What happens next? Who fights the flames and who administers any necessary first aid? Well, if your crew has studied at the Flagship Superyacht Academy you can rest assured that you’re in good hands. The Flagship graduates onboard your vessel know, with real certainty, what their roles are in exactly this type of emergency situation.

The Flagship Superyacht Academy (FSYA) is a UK-based training program born out of a larger partnership between VT Flagship, a support and training services company, and the British Royal Navy. Since 1996, Flagship has helped the Royal Navy design and implement a broad range of education programs. Then in 2007, VT Flagship announced it was opening the FSYA, a superyacht personnel training school that would benefit from access to many of the Navy’s training facilities. Managing director Sir Tim McClement told me, “We saw that the superyacht industry was expanding and felt the opportunity to help captains train their own crews in safety and hospitality.”

The stated aim of the FSYA is deceptively simple: To provide the highest-quality crew to the world’s most prestigious yachts. Most courses, which are available to both individuals and larger crews, are held at the academy’s five main branches in Southern England, though many are also conducted onboard private yachts. Basic offerings range from high-voltage current awareness to global maritime distress certification, and most classes are three to eight days long.

All FSYA instructors have extensive experience in the maritime sector. McClement, for example, spent some 35 years in the Royal Navy, during which time he held several senior posts. He also mentioned one FSYA instructor who regularly trains students in hospitality and who certainly knows what he’s doing: He once served the Queen of England.

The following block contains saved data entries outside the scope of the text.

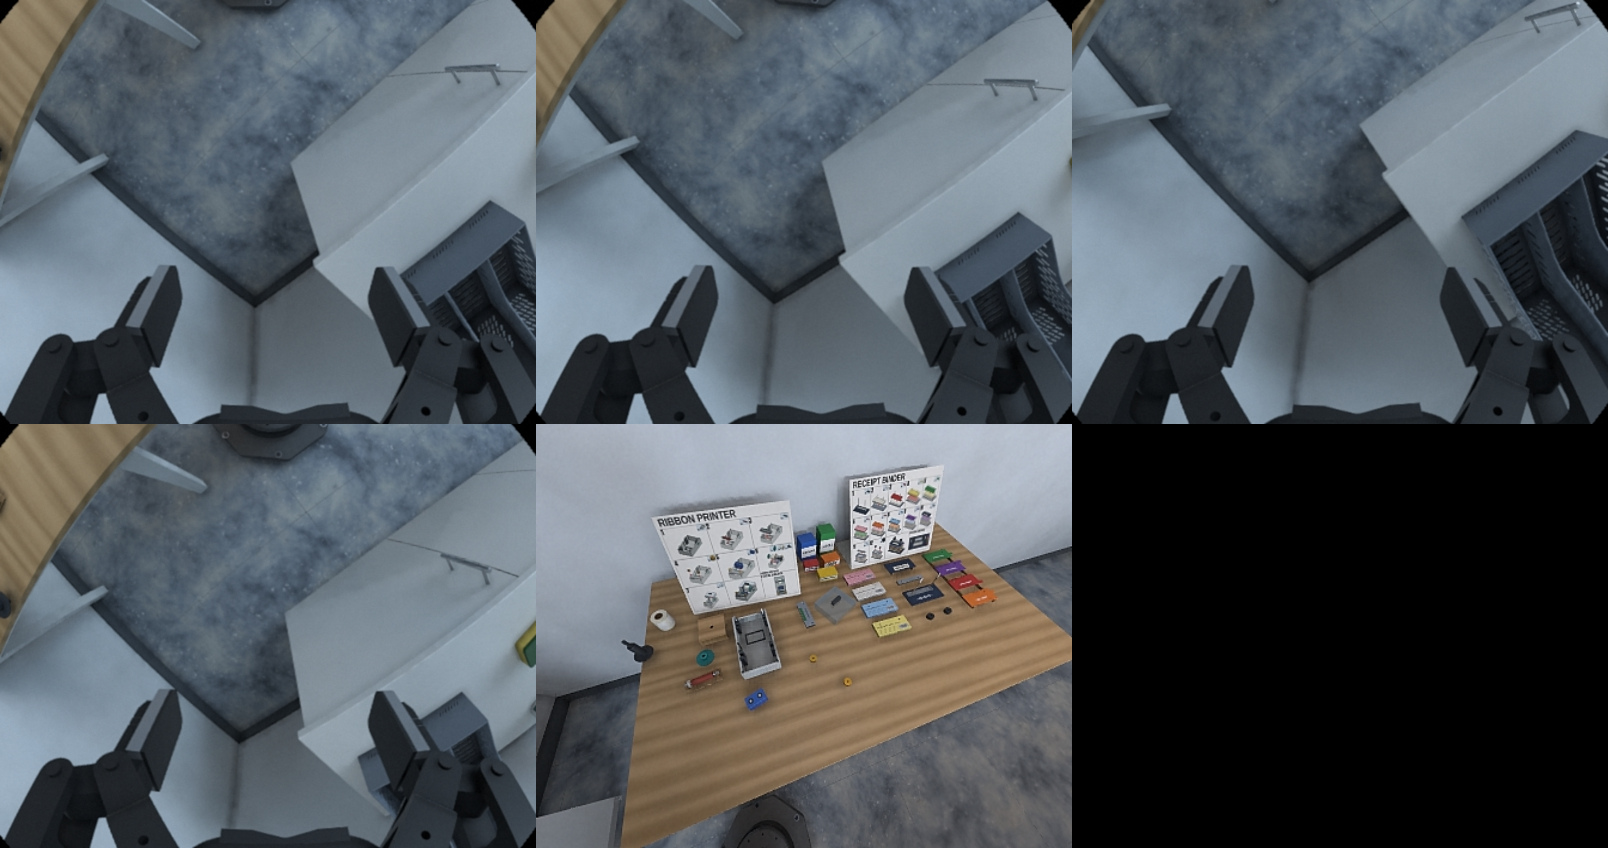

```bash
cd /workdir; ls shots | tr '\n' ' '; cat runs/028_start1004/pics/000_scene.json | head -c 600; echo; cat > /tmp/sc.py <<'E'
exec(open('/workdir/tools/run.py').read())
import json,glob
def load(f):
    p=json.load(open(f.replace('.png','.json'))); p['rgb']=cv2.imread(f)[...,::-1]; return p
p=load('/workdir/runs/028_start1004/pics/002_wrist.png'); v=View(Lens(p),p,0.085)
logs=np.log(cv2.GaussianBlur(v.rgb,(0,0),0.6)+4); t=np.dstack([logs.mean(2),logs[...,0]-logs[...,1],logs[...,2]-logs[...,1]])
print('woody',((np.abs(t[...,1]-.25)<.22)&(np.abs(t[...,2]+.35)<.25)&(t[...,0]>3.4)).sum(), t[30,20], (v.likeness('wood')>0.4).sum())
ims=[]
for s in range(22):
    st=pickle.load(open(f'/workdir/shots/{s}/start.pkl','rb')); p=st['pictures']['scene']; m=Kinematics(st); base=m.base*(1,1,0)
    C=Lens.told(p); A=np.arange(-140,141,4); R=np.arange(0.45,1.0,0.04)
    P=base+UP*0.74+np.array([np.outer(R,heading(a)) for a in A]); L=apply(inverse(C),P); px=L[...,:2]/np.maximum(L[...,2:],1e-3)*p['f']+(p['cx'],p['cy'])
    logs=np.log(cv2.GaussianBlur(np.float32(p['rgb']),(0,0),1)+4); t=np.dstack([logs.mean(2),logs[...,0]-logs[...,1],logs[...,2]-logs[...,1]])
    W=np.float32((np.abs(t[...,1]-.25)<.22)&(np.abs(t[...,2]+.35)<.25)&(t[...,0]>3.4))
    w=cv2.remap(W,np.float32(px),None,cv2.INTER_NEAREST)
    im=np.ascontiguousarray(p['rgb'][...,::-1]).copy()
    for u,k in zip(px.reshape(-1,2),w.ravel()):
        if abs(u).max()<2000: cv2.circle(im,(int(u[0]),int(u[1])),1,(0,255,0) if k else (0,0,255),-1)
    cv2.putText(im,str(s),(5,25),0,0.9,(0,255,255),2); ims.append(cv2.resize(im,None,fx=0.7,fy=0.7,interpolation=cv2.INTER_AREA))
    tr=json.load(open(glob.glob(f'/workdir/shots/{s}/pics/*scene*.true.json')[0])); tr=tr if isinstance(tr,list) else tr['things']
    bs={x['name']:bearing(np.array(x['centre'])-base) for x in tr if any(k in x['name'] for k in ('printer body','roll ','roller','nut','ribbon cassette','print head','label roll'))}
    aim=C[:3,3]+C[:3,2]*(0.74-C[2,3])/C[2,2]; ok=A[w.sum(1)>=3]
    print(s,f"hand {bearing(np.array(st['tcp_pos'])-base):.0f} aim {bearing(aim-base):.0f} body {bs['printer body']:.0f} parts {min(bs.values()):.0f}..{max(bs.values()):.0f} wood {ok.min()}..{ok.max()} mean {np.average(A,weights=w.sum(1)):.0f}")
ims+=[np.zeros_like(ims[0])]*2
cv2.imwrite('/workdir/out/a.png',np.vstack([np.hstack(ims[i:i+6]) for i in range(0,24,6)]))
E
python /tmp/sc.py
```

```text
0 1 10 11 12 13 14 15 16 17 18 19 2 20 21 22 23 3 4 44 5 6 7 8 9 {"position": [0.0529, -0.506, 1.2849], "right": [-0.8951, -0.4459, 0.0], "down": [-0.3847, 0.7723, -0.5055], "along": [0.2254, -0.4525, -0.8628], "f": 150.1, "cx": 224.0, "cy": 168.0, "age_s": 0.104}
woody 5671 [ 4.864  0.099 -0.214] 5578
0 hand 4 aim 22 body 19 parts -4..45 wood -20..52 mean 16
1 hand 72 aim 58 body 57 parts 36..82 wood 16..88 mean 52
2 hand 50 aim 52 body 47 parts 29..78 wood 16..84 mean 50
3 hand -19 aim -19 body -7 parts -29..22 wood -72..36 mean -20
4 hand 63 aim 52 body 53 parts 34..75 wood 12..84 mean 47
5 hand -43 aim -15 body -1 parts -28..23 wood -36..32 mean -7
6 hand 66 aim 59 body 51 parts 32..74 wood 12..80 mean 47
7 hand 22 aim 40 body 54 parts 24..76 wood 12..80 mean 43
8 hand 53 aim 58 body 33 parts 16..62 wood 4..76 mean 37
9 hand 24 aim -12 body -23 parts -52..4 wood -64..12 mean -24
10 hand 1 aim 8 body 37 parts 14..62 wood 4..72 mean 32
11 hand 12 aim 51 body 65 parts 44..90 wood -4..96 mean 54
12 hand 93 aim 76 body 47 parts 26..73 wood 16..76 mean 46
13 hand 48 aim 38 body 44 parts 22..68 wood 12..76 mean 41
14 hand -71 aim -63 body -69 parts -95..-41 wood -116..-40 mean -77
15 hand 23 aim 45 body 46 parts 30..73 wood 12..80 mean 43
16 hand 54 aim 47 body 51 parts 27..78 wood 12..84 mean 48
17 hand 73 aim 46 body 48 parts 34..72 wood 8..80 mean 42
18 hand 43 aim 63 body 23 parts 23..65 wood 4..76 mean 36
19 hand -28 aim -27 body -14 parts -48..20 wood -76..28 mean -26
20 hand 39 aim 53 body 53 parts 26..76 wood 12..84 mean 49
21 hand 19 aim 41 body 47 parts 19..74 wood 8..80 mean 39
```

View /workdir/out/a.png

It seems that all FSYA instructors also share McClement’s self-proclaimed “passion for training.” Indeed, I spoke with Benetti Yachts aftersales services manager, Alessandro Gallifuoco—one of five members from the company who recently completed a demanding FSYA course. Though Gallifuoco extolled the many virtues of the FSYA program, he said he was “most impressed by the competence, dedication, and professionalism of the personnel.”

To understand what really makes the program tick, however, one must look beyond its superb staff. The FSYA approaches teaching in a way that is, at least in the realm of crew training, rather unique. We’re all, no doubt, familiar with the old proverb about the superiority of teaching men to fish rather than simply giving them a fish. So we’ve all, no doubt, learned that teaching, not giving, is the way to go. The governing ethos of the FSYA takes that maxim and pushes it one step further: Not only does it teach its students to “fish”—er, crew, the FSYA teaches them how to teach others, too. It is this concept of collective training—McClement’s assertion that the school “helps captains train their own crews”—that sets the FSYA apart. And it is this concept that informs both the content and the structure of the academy’s signature STEP program.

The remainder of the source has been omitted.